Ya, memang benar dan kau seperti kakakku, kataku. Perawakanmu seperti bukan anak kelas dua SMA. Jelas, karena kau dua kali tak naik kelas, bukan karena malas namun karena kenakalanmu yang melampaui batas.

Aku masih menelusuri aroma kenangan kita. Menyapa bayangan lalu yang pernah kita ukir bersama. Kau dan aku, tawa itu, canda itu, aku bersamamu seperti seorang remaja yang dipenuhi bunga-bunga bahagia. Sangat bahagia. Jalinan cinta yang unik yang pernah kunikmati, senikmat kopi hitam yang kau tuang malam tadi di dalam mimpiku. Entah, aku tak  mengerti tentang mimpiku itu. Di sana wajahmu terlihat jelas; senyummu, bekas jerawatmu, kumis tipismu, lesung pipimu, ekspresi manjamu, mungkin dari sekian banyak tentangmu ini yang paling aku rindu yaitu ekspresi manja dan ngambekmu. Aku menyukainya dan aku sangat merindukannya.

Pukul 14.20, hujan rintik-rintik turun.

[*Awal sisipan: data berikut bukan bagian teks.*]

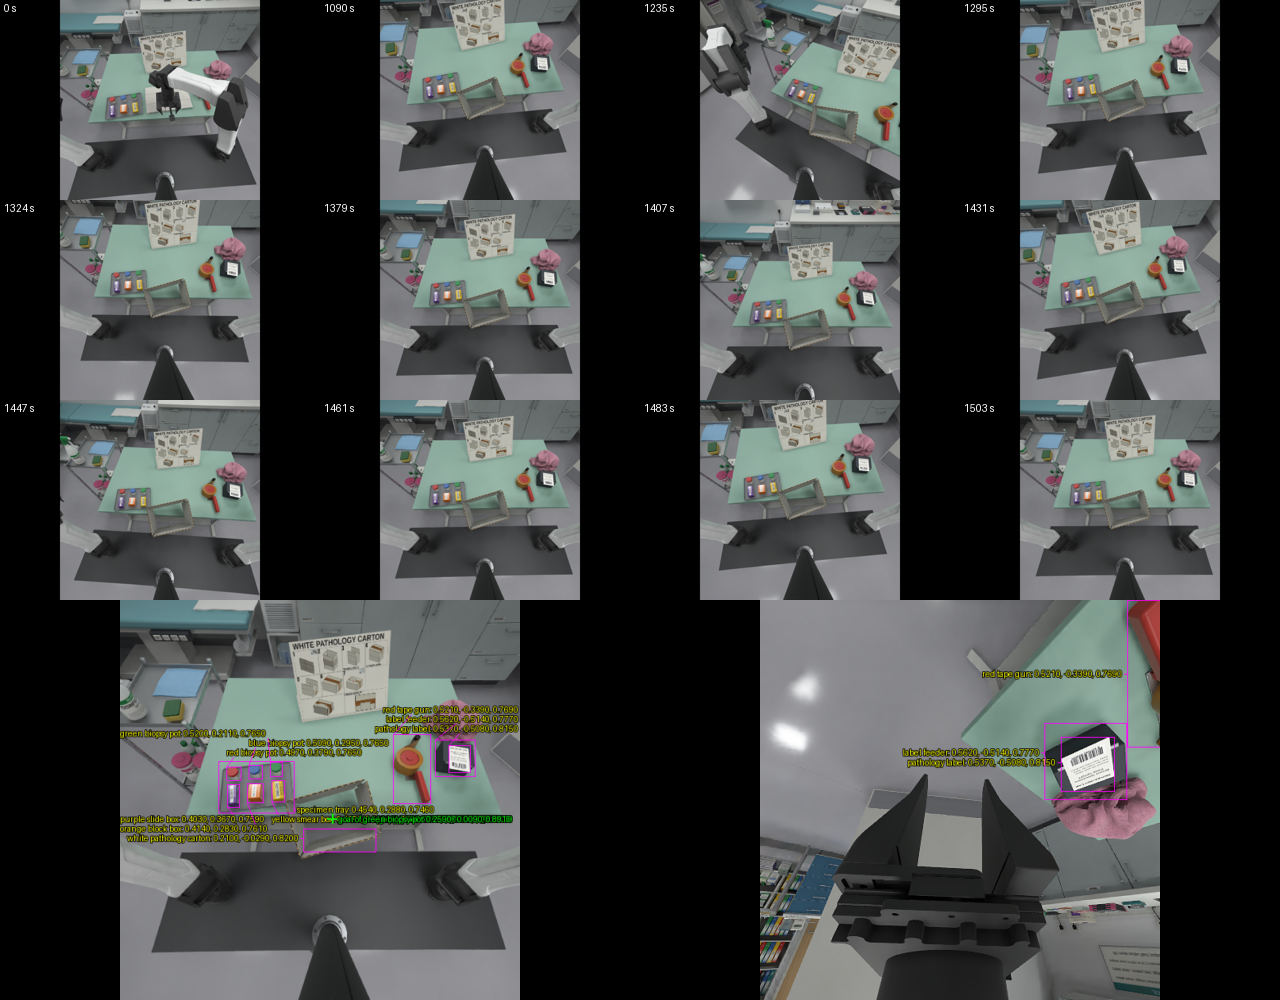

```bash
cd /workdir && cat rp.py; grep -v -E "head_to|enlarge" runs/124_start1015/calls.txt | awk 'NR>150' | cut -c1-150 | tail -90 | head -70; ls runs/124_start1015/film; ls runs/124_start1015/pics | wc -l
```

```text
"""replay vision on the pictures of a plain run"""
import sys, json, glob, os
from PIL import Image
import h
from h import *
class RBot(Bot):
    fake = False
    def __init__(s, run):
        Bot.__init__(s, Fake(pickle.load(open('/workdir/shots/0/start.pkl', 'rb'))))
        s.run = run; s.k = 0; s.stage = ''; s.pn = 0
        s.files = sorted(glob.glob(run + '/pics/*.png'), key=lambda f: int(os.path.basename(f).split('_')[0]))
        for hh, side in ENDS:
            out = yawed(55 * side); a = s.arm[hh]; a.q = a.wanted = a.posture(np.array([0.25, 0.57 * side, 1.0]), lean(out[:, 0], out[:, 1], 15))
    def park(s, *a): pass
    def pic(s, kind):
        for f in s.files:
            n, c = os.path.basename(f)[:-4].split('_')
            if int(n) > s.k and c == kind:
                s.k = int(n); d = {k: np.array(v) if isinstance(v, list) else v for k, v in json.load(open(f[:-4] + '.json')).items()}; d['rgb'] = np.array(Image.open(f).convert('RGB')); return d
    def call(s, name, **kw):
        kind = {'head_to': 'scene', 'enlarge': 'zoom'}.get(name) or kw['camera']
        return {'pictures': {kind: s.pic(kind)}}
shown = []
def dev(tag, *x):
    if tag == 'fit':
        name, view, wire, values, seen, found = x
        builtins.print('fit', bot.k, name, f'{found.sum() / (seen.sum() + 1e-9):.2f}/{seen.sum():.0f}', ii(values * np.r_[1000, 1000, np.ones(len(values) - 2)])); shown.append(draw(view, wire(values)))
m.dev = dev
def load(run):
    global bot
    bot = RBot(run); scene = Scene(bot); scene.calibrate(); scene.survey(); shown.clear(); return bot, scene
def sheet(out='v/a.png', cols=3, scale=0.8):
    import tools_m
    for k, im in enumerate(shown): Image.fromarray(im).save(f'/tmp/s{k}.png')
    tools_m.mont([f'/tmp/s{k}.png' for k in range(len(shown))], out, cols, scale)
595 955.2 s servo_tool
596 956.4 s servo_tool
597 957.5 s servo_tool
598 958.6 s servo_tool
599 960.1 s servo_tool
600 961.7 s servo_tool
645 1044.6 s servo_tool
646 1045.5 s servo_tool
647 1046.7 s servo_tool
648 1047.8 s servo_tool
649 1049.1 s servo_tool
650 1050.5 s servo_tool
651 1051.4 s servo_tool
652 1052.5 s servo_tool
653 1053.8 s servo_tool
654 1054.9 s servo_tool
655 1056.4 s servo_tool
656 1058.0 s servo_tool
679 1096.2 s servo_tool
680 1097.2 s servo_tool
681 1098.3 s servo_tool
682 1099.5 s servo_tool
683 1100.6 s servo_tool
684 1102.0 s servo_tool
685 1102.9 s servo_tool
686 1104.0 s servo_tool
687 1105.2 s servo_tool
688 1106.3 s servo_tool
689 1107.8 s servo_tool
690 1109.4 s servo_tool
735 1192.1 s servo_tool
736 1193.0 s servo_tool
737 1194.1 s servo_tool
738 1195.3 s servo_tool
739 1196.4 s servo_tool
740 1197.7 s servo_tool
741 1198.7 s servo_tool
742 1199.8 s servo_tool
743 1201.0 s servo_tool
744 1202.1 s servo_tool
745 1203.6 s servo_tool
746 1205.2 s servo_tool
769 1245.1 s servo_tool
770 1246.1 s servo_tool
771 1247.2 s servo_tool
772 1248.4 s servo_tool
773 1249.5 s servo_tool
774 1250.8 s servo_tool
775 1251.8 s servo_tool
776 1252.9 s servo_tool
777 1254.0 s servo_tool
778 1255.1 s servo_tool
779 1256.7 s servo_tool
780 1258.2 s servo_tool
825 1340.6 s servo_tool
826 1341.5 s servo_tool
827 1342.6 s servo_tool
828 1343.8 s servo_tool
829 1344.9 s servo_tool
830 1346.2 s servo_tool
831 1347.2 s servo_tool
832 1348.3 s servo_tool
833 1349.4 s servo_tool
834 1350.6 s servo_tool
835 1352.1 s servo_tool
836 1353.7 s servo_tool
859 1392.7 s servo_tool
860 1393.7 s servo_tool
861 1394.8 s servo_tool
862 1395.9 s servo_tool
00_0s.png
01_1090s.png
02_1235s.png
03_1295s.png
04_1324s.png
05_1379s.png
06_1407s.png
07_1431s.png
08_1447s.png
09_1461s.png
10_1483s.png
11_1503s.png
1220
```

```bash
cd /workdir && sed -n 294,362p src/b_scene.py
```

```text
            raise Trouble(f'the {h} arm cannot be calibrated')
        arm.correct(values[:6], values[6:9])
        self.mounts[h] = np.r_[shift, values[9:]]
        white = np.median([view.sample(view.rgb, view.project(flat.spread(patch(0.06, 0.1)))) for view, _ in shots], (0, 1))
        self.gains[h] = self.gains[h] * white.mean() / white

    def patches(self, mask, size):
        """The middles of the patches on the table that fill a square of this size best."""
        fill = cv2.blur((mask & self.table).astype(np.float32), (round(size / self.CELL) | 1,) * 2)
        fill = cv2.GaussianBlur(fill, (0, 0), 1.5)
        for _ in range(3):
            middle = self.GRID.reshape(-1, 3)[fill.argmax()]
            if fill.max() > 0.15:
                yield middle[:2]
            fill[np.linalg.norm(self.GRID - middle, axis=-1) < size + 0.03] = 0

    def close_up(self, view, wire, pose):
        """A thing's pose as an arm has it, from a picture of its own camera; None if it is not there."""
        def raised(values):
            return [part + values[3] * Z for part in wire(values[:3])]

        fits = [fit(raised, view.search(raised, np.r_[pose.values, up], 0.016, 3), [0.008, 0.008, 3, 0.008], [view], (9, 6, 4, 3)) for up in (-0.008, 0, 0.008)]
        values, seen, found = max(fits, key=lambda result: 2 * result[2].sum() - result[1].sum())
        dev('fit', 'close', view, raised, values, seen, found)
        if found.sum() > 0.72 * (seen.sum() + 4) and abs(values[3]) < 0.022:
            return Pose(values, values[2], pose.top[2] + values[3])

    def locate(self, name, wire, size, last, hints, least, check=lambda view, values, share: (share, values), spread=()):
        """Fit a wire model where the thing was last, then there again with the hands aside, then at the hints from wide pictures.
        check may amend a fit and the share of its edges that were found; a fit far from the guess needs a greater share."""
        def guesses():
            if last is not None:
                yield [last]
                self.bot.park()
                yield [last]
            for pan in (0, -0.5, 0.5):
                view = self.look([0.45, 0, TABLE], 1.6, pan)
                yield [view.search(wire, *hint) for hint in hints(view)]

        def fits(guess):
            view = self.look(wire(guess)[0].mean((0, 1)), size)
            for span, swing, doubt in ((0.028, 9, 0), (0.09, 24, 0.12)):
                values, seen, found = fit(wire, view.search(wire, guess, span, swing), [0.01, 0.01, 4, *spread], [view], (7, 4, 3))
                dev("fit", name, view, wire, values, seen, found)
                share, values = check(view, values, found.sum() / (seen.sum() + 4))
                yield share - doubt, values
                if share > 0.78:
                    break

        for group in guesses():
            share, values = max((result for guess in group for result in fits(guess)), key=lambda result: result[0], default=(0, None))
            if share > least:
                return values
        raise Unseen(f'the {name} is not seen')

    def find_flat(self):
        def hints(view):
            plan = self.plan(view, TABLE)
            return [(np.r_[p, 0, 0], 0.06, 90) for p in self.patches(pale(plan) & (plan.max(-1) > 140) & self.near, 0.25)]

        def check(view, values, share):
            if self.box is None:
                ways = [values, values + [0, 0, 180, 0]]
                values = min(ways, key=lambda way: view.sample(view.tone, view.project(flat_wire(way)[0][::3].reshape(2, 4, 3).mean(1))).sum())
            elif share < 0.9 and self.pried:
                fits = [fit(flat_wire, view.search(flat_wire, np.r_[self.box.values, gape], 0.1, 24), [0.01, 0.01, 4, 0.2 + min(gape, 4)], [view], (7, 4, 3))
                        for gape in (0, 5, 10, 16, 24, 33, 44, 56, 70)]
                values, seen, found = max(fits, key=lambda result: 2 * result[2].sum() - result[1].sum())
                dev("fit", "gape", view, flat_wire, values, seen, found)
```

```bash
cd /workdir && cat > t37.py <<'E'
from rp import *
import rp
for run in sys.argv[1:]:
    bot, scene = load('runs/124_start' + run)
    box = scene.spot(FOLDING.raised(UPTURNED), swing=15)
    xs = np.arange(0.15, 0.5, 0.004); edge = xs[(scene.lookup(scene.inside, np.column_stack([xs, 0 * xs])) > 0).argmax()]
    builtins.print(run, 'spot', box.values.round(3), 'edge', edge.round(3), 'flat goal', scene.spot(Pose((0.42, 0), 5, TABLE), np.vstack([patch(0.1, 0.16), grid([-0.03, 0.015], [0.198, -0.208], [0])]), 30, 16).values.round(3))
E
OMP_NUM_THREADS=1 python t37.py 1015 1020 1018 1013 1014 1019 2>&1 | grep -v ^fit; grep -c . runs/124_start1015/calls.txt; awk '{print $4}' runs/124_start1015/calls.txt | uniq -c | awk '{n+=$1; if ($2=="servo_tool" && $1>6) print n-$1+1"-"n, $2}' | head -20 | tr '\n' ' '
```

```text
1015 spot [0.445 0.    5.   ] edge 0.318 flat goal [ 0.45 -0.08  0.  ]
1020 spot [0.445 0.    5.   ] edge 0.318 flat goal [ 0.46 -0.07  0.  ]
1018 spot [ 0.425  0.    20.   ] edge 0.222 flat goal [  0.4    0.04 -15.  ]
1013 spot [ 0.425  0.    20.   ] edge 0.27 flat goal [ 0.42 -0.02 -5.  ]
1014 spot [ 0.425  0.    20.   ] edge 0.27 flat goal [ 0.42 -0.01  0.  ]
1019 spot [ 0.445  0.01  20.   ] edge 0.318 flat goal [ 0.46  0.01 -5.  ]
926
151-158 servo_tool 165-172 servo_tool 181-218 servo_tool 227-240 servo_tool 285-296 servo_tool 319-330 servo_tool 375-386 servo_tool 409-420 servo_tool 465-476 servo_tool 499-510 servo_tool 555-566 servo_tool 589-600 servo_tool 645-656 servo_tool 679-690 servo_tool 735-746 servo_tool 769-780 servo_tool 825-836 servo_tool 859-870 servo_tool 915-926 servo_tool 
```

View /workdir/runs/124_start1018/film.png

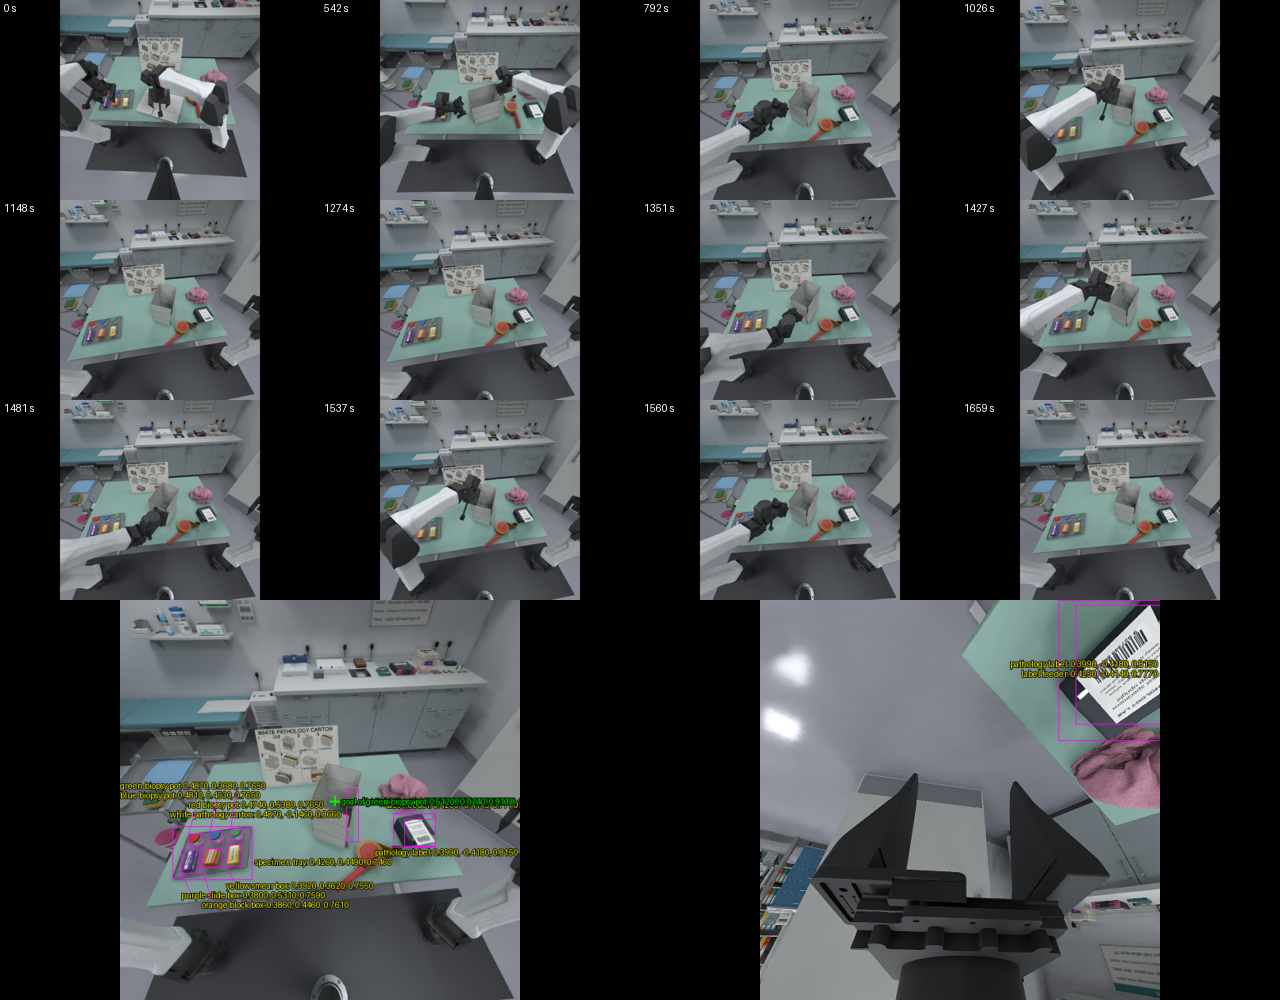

Udara dingin menyeruak masuk menelusuri tubuhku. Ia ingatkan kembali masa lalu itu, aroma segar tanah yang terjamah hujan seakan menyegarkan kembali ingatanku padamu. Ya, kini aku mengingatnya secara sempurna.

Aku masih saja menelusuri aroma tequila kenangan cinta kita. Di atas trotoar ini ada berjuta kenangan indah tentang kita, canda tawa kita, tentang tingkahmu yang kekanak-kanakan, tentang pengemis yang pernah menertawakan tingkah kita berdua. Semuanya, semua tentang kita. Aku benar-benar sangat merindukanmu, Ardi. Namun, aku dan kau... sepertinya tak mungkin.

Ingatkah kau tentang bianglala di alun-alun kota, yang bahkan tak sempat kita naiki? Aku ingin menagih janjimu tentang bianglala itu, namun kau dan aku tinggallah cerita. Kini kutengadahkan wajahku ke atas. Bianglala, kulihat wajahku dan wajahmu berpaut mesra di atas sana dengan canda dan tawa khas remaja. Namun, itu hanyalah ilusiku semata. Karena sesungguhnya takdir memang mempermainkanku atau aku yang mempermainkannya, ah, aku tidak tahu.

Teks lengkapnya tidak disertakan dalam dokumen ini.